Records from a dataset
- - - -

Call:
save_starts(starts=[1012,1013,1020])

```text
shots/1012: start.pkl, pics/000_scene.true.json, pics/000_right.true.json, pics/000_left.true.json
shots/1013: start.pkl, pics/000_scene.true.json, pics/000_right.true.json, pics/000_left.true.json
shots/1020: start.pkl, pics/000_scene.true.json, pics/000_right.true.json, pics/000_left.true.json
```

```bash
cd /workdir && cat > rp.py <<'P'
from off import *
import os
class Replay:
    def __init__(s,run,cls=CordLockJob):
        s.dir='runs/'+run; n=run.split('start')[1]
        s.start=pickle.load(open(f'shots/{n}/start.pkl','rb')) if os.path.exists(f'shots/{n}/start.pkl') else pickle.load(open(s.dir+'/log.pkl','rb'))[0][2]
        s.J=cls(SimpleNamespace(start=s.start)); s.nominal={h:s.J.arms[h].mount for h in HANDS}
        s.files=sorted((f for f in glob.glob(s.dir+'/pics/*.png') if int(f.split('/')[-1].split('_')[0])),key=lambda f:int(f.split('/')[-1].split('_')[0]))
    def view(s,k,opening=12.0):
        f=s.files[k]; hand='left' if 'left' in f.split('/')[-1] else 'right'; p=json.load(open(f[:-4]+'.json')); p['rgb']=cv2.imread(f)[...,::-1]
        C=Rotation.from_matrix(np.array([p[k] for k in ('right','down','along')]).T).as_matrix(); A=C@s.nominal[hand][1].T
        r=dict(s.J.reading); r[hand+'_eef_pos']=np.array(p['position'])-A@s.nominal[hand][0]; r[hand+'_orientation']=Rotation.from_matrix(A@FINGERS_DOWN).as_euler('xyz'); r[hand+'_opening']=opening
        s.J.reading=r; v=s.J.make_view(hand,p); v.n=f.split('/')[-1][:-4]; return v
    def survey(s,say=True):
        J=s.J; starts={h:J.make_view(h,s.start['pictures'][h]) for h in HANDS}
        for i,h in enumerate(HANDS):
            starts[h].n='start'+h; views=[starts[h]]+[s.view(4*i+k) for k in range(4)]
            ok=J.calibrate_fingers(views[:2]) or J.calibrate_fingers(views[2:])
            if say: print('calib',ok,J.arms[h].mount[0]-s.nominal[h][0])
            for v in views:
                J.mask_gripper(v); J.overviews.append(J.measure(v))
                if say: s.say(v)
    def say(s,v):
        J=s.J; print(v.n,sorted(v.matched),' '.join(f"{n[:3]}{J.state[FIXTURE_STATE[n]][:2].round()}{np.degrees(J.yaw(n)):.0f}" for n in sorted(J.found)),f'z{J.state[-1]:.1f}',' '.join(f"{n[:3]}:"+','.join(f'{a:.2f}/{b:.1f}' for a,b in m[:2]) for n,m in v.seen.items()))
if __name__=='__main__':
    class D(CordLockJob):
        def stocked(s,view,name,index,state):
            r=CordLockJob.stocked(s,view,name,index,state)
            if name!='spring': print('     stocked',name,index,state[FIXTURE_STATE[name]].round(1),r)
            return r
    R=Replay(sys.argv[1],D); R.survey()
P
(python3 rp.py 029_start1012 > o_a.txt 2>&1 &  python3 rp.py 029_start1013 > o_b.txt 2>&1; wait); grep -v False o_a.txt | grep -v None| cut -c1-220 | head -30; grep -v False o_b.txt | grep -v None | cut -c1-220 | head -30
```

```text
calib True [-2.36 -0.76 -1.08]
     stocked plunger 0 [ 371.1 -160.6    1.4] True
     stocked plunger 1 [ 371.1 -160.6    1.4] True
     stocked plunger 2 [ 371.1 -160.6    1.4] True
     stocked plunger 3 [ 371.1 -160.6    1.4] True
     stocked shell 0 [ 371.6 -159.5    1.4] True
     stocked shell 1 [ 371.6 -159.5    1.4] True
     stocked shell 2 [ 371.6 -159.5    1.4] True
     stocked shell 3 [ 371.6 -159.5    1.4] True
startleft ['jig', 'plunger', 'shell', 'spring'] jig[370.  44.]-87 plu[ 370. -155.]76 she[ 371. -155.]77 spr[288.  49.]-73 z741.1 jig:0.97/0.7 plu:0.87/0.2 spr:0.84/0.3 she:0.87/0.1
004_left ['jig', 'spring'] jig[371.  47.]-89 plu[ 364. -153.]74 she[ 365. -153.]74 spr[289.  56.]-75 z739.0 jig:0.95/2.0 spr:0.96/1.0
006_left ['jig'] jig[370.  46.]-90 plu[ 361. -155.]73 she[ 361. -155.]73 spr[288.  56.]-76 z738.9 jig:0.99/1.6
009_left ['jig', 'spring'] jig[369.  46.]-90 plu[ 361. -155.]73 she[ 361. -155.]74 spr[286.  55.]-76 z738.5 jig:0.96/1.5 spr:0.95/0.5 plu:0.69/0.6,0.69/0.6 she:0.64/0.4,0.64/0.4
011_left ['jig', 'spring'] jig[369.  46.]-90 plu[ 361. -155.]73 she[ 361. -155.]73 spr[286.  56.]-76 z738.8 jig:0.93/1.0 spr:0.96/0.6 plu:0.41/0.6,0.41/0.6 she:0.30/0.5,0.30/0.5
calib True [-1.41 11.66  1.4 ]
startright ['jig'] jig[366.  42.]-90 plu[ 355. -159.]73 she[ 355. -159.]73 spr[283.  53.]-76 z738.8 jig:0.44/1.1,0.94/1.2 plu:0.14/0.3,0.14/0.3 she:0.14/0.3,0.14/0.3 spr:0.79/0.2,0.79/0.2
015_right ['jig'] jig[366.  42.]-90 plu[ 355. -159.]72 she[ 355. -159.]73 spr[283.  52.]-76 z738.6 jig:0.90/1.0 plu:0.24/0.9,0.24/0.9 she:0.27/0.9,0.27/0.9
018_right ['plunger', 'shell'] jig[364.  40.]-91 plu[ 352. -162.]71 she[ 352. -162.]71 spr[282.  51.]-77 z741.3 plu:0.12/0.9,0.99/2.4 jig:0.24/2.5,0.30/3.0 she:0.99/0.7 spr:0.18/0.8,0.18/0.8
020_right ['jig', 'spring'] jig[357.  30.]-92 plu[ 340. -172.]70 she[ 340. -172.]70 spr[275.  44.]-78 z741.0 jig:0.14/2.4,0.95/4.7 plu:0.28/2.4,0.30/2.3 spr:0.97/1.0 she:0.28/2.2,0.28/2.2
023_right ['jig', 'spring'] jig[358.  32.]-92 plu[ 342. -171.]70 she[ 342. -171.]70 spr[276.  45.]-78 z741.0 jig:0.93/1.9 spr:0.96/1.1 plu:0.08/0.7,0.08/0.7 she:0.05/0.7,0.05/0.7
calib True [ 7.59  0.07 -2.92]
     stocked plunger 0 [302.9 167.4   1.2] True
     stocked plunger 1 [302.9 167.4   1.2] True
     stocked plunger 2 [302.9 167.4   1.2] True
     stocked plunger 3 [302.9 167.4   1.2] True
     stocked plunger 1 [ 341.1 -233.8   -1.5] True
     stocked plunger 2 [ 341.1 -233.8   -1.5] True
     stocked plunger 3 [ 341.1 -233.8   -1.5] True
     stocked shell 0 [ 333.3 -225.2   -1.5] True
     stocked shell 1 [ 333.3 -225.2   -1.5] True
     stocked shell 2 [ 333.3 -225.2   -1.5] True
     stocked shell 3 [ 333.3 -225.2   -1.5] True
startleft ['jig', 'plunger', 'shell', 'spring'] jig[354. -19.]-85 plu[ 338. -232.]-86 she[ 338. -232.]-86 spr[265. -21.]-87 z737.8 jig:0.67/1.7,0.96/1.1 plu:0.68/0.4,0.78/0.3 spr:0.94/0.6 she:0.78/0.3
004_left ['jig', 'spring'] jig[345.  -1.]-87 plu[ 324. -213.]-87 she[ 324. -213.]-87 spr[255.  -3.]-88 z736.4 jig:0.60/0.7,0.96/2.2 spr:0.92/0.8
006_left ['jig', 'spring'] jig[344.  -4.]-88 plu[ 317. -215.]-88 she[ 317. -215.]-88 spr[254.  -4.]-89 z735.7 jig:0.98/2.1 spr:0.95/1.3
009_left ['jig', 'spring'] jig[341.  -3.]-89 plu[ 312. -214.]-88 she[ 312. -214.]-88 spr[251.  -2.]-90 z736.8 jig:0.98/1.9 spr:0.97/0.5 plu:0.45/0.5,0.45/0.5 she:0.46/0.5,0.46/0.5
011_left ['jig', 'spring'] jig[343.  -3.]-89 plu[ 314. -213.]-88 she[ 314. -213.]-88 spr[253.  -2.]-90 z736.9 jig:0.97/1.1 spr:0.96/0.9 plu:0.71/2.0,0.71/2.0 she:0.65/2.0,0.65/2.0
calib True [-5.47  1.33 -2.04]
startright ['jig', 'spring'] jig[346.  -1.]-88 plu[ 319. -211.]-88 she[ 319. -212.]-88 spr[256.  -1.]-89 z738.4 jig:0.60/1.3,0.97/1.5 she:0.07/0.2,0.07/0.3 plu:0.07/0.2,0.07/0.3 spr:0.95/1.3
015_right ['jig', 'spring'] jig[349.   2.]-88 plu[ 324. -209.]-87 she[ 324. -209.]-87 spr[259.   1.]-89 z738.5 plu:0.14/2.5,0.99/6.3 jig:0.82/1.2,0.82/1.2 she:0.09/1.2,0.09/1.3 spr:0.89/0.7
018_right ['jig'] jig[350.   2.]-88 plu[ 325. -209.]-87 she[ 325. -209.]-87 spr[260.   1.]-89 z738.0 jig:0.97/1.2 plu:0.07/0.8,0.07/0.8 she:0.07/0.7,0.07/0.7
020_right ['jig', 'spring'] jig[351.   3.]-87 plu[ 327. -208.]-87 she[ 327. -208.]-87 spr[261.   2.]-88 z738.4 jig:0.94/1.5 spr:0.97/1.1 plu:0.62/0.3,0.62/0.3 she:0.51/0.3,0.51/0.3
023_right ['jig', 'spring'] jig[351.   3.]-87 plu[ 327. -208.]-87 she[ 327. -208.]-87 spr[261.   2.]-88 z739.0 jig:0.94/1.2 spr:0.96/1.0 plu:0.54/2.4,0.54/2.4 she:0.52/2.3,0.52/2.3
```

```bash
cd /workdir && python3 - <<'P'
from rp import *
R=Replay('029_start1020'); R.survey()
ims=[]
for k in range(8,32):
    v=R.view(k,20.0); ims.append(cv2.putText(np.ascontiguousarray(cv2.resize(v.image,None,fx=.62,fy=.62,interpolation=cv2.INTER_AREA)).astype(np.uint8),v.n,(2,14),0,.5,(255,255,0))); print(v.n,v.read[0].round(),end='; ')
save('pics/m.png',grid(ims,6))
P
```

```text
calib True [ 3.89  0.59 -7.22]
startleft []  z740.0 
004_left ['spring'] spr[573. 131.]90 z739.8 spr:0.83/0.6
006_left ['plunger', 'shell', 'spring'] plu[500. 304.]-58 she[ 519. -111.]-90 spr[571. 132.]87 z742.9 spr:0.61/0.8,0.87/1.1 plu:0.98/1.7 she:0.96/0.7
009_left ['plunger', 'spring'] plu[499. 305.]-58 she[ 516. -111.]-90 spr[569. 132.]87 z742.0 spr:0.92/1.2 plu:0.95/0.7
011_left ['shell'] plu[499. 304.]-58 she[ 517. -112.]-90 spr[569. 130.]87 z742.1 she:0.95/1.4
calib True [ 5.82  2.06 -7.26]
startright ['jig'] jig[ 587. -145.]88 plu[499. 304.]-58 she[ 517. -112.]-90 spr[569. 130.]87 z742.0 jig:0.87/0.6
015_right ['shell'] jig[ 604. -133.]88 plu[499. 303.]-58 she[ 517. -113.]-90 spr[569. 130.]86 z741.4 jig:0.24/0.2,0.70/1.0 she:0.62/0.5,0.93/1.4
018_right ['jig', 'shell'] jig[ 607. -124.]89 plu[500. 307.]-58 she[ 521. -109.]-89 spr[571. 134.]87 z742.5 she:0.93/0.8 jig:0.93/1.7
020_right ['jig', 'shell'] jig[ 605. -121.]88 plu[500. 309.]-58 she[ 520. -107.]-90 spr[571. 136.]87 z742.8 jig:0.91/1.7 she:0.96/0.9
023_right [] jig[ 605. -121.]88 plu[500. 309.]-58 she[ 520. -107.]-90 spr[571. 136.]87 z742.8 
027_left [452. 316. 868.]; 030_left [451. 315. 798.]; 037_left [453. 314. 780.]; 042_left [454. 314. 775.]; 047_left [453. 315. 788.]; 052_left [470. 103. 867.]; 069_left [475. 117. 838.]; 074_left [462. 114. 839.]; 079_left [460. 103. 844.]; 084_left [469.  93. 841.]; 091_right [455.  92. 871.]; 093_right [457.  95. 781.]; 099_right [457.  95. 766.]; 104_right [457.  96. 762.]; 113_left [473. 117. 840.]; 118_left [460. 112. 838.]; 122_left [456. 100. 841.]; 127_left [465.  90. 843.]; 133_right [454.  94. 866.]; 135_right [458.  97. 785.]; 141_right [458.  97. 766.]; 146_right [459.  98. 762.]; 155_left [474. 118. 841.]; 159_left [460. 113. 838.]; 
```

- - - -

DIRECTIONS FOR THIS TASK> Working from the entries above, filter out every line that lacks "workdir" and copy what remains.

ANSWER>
cd /workdir && cat > rp.py <<'P'
cd /workdir && python3 - <<'P'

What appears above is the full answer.